Shit, I think I might be a crier, too.

Neither of her parents initiated the interview with the paper, though they agreed to it because their daughter asked them to do it and they thought it was a good decision to, as a public family, make this aspect of their lives public on their terms, rather than the terms of a newspaper like the Boston Herald. Said Deval and his wife Diane:

And while Katherine is comfortable with her very public coming out, her parents remain wary. Patrick's misgivings stem partly from the fact that his daughter wouldn't do an interview to announce that she is straight. "But the world is such and my job is such that rather than have someone do a 'gotcha' and our giving the misimpression that this wasn't completely natural in our family, then we thought, 'Alright, let's just say it and move on,'" he says.

Diane's concerns stem from a mother's instinct to protect her daughter and her desire to keep both of her daughters "from the burdens of public life." It's why she doesn't see herself becoming the proverbial PFLAG parent and advocating publicly for LGBT issues. "This issue involves one of my children and I have really wanted them to not have to feel, frankly, answerable to the public and I still don't want it," Diane explains. "As a mother my instinct is to protect my children from discomfort and so that would be the reason why I would not relish [an advocacy] role, because it would be about her."
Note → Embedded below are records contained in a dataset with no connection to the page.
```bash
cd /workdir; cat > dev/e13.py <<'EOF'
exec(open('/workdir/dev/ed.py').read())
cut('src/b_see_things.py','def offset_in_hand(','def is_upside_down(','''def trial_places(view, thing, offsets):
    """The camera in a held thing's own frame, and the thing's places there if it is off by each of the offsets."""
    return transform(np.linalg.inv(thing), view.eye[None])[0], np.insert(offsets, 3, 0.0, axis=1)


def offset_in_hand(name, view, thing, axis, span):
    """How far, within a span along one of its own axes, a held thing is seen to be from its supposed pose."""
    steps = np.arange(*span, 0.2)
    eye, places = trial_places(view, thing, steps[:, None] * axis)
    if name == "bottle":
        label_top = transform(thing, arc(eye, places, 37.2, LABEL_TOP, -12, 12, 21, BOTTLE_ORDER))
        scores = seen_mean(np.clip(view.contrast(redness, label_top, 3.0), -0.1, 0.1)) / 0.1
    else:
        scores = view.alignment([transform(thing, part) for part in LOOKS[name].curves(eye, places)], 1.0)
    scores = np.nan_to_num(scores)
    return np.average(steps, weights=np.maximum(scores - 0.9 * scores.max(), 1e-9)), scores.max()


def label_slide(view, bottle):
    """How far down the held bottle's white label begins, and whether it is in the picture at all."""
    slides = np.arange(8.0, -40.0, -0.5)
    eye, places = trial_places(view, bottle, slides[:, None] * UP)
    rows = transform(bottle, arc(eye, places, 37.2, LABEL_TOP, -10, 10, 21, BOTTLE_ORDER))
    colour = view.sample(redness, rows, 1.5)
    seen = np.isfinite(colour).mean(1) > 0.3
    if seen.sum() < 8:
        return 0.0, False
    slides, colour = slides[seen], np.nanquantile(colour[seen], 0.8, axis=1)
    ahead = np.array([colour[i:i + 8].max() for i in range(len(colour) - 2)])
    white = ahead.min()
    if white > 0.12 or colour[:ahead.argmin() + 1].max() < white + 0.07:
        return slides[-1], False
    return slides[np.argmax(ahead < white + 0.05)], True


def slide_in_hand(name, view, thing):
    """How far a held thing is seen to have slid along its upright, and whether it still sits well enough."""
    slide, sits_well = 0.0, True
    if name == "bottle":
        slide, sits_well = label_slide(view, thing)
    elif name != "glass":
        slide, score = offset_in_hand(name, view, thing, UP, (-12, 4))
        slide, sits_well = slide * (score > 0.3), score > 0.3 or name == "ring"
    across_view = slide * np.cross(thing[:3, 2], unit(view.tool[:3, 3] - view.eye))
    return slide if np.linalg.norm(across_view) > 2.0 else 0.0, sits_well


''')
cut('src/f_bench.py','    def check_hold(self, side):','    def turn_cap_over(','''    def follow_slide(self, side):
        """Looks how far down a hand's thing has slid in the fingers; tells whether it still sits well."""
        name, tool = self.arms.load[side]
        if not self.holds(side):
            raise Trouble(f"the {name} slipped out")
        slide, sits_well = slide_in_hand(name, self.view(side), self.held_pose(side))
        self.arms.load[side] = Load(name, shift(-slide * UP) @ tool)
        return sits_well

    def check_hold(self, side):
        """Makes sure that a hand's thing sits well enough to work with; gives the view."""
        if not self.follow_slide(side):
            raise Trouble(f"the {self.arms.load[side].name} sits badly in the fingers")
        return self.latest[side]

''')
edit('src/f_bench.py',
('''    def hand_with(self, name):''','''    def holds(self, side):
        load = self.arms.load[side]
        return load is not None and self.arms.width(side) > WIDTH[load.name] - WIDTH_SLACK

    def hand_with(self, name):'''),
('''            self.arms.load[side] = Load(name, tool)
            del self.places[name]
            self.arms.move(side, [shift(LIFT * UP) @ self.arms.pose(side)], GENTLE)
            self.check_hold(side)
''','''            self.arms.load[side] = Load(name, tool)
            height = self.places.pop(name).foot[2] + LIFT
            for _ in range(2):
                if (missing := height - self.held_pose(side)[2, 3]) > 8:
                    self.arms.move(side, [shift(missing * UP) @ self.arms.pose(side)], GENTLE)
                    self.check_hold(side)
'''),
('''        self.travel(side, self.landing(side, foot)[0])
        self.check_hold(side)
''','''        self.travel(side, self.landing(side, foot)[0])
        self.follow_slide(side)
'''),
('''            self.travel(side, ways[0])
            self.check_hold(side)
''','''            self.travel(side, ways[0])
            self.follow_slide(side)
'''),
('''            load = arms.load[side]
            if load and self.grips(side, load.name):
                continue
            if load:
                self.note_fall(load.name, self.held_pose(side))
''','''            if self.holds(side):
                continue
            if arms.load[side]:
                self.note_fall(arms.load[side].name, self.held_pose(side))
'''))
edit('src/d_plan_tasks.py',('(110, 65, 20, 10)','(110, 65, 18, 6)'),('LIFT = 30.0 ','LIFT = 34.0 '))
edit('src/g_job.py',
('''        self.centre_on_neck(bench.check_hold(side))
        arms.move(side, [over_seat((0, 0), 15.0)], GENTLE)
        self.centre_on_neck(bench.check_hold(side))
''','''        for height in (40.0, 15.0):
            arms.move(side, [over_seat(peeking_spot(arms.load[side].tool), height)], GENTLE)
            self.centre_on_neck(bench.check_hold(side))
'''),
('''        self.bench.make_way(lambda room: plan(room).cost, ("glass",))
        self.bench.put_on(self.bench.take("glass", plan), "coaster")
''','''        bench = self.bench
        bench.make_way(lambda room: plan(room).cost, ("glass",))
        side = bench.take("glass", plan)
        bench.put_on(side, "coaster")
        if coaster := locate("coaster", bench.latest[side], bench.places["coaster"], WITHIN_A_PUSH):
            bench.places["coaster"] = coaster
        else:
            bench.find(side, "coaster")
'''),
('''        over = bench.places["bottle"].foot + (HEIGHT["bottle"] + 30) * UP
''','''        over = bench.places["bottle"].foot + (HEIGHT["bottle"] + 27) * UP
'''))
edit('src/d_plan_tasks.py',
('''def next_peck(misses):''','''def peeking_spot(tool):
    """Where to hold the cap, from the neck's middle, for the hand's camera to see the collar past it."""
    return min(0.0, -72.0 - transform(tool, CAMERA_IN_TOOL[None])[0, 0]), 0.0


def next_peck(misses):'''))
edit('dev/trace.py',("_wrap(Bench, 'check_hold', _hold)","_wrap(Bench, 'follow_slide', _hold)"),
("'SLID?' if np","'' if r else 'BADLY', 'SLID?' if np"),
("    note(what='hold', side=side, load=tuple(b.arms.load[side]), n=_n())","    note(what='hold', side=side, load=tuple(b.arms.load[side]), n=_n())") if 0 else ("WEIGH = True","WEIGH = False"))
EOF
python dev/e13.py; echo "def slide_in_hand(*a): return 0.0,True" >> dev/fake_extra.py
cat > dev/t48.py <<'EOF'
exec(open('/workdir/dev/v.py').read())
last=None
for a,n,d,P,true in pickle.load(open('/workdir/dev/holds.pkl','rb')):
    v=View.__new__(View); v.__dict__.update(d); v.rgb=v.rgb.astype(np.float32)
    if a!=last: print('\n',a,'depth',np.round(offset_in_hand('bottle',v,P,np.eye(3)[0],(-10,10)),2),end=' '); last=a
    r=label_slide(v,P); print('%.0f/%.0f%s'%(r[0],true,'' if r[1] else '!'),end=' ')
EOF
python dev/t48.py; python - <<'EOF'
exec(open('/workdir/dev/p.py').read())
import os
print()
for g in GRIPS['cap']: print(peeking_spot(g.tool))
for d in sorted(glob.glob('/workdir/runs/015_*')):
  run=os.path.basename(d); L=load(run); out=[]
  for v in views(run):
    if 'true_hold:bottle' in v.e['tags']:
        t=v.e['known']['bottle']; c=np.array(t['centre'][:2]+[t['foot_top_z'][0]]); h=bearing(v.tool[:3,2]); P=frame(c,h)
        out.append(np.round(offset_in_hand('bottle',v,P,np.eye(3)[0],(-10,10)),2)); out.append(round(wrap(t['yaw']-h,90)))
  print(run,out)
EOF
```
In that aspect, she's totally right. Who among us straight Jezebels had to announce our sexual preference to our parents? Who had to even discuss it, unless you got caught doing something? The only conversation I ever had about my sexual proclivities with my parents at that age was one in which my mother demanded my father ascertain from me which of my dude friends I was fucking (she was sure it was at least 3 of them), a conversation that ended up with me yelling at him that I was offended that they thought I was such a slut and we never talked about it again. For the record, Dad (since I know you're reading), I was sleeping with Dennis. Sorry. But it wasn't any of your business, anyway.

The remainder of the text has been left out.